Too much was happening within him for Steadman to speak. He was plunged into an episode in progress, twilit, people busy in the foreground. The dusty liquid in his throat was like warm stale tea, but the taste had nothing to do with the effect, for it had the smack of ayahuasca, the mud-puddle tang of dust, rain, smashed stalks, pounded roots, dead leaves — any weed would taste like this. It was a swallow of the earth. So with this muddy ordinary taste of a dull drink he was unprepared for what followed.
What he took to be twilight, a summer dusk, the looming shadow of night falling, was in fact dawn, a slant of light rising like the first sword blade of sunrise and lifting upward, slashing open the darkness so the whole sky was pierced with day. The difference was that the moon was still sharply visible, and so were the stars, as he remembered them on some of the clearest mornings of his life. This morning was full of bright stars in a pale sky, with the same important patterns of constellations — readable to him now, the complex skein of stars making perfect sense.
He had no eyes, yet his whole bedazzled body was an organ of vision, receptive to all images. He seemed to understand and receive these sights with the surface of his vibrant skin. He felt a transparency of being, a prickling awareness — not observing in a simple goggling way, but knowing, being connected, a part of everything that was visible.

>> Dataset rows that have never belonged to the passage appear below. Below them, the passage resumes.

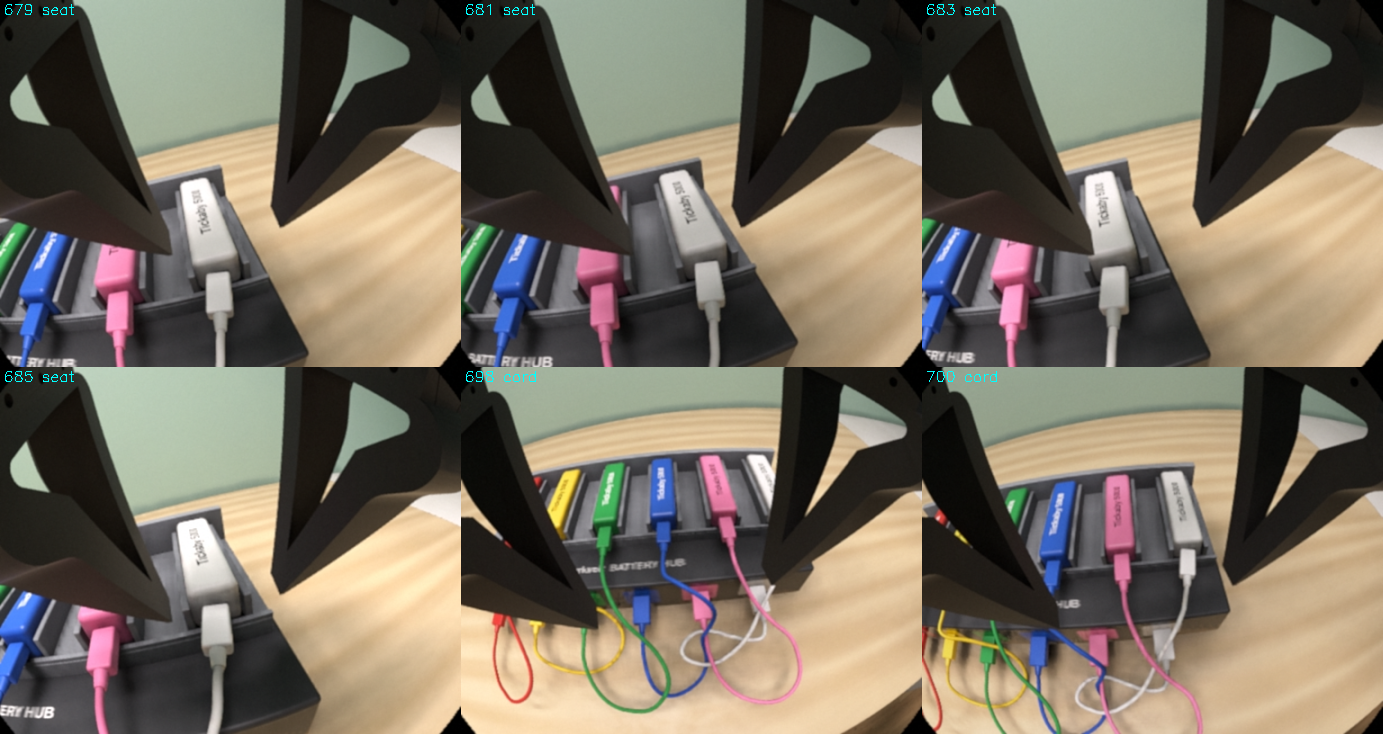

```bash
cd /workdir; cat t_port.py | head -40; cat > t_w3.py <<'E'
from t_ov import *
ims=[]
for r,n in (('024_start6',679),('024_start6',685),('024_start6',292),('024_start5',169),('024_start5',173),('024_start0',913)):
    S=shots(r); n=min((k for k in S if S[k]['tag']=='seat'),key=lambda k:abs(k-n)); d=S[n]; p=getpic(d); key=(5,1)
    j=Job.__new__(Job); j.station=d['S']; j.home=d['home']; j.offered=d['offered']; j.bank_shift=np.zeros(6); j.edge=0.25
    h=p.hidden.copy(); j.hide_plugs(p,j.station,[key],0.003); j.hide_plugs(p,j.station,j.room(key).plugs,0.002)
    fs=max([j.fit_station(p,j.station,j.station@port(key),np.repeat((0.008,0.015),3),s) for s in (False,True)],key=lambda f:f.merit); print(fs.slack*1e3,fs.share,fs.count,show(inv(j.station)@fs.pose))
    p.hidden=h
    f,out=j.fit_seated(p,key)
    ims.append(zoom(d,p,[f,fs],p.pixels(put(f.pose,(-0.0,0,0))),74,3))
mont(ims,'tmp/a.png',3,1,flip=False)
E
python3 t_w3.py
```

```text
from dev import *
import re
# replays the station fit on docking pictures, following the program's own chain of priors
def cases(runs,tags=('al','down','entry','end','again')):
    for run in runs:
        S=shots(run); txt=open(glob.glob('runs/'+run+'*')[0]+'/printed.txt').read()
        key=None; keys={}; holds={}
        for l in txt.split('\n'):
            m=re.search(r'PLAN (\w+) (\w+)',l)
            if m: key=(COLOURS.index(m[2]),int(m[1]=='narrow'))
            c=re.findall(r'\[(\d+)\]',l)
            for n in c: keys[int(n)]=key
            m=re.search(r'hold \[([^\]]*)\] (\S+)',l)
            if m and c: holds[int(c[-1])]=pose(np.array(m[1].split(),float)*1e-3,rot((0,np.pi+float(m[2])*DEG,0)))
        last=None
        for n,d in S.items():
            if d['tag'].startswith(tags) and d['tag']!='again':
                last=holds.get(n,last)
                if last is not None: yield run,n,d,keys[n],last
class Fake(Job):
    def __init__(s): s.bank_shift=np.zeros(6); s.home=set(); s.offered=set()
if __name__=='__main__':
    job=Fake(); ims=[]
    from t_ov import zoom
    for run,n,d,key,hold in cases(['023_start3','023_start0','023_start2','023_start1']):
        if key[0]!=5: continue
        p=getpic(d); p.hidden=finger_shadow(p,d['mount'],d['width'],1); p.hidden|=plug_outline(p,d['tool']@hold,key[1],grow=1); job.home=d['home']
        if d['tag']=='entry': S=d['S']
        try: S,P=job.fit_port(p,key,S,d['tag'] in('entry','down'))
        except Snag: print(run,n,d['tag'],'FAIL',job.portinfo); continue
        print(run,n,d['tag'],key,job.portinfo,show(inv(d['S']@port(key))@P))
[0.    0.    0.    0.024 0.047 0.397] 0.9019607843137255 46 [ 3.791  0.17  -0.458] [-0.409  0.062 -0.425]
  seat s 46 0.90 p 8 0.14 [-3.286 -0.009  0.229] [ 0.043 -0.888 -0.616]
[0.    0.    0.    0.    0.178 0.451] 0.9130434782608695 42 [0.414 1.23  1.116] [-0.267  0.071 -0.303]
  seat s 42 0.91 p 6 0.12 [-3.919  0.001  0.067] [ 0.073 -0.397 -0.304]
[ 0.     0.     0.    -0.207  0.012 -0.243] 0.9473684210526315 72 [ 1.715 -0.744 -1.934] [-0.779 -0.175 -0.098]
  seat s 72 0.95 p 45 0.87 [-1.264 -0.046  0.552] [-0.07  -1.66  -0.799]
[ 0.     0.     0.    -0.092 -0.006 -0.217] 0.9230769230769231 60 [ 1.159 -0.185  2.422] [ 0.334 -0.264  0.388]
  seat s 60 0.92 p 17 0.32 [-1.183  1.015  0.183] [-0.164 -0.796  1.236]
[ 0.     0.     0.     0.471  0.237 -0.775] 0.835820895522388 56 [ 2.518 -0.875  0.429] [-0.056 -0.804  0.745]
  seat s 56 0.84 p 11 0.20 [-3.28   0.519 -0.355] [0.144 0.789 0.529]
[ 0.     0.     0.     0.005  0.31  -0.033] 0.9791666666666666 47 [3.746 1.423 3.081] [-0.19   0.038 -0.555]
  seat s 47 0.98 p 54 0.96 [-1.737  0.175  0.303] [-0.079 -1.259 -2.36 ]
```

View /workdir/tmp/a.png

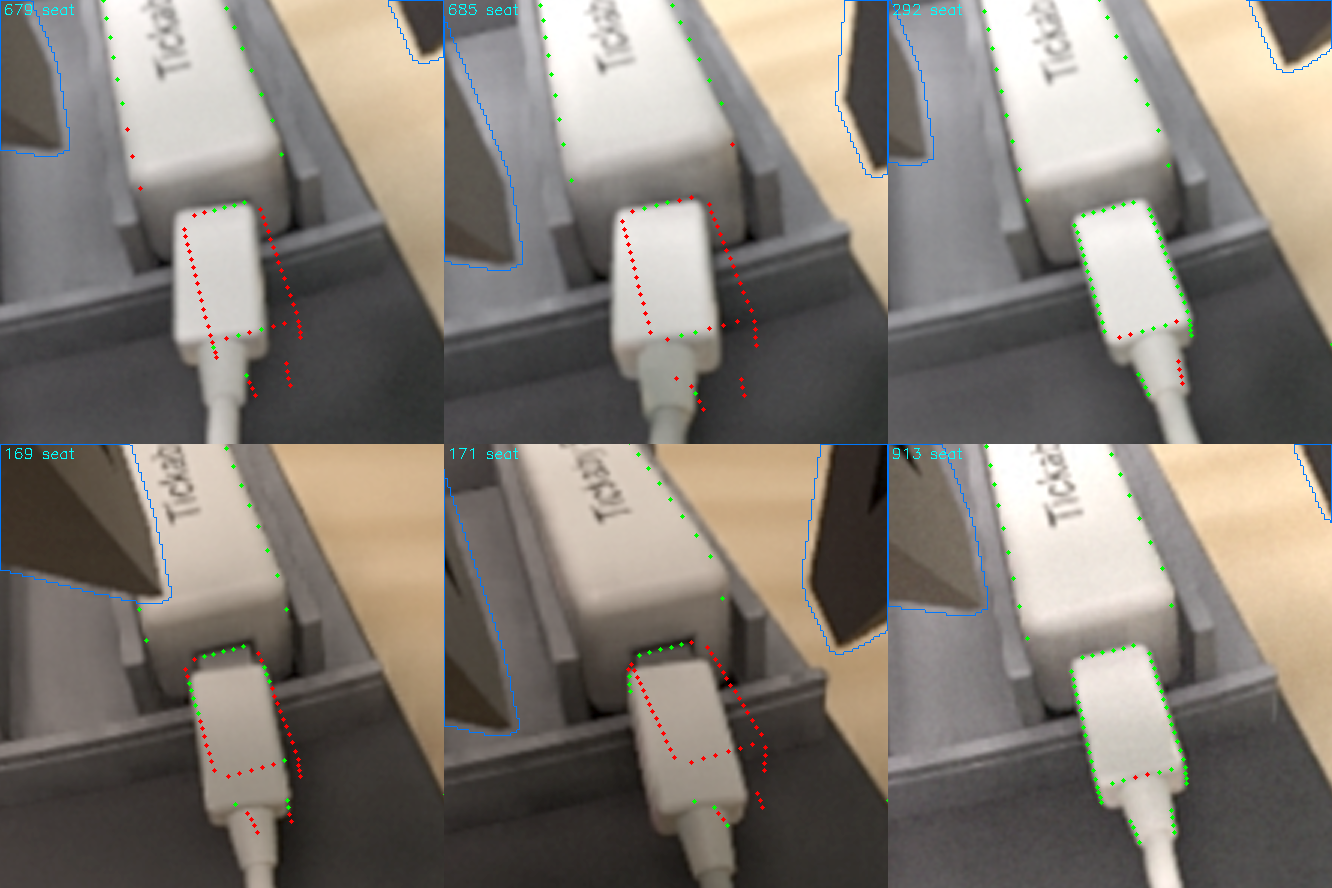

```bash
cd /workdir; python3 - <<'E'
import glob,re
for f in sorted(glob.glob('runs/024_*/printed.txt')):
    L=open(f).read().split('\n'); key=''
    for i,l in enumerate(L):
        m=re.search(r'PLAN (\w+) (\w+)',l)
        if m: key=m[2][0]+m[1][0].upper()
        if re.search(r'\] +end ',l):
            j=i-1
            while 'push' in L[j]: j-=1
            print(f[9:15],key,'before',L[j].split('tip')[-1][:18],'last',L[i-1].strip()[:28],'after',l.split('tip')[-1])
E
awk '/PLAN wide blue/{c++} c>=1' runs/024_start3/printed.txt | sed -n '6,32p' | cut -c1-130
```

No visions played in front of him. Instead, they glowed inside him — his body was the engine of the vision, the light was within him. He was hyperalert as though feverish, and the crystal world was composed not of surfaces but of inner states, what lay beneath the look of things, sometimes hilariously, for he had a glimpse beneath a mass of expensive adventure gear of a big pale body he recognized as Hack’s — so odd to see this irrelevant American here and Sabra beneath him, making a cradle of her open legs. Not so hilarious was his understanding of his immediate surroundings, for there were snakes in the trees and spiders in the thatch and a clutch of nibbling rat-sized rodents in the undergrowth. Listening closely, he remembered and could understand everything that Manfred had said in his sleep.
No one knew him, no one saw his condition: the Secoya were indifferent to the state he was in. They were on the point of leaving the gringo to writhe, and he knew he was the gringo.
Turned inside out, he could think very clearly. He saw the blossom — he was inside the angel’s trumpet. This is what the ayahuasca told me. He was blind in a powerful way, in the thrall of a luminosity he had never known before, so that blindness was not the shadowy obstacle of something dark but rather a hot light of revelation, like a lava flow within him, a river of fire, and he was euphoric.
He could fly in a dazzling arc over the people who were near him. There were many of them, some from the distant past, women and girls he had known. But he was the only one who could see. They could not see him, or even themselves, in their flattened shadowy state.
“Slade.”
Ava was calling to him, whispering, imploring. He knew she was worried — more than worried, she was terrified. And he understood: This is her own terror of herself and the world; it has nothing to do with me. She is lamenting something within her, crying out to herself.
Speaking with his whole body, Steadman said, “I am not that man.” He was outside time, outside his eyes, outside his body, in the opposite of a dream state. He was a hovering witness, seeing everything, all the guts and gizzards, the nakedness of familiar people, the sadness of their deceits. Of his own deceits, too, for he was like them — his keenest illumination was just that, a glimpse of his resemblance to these people.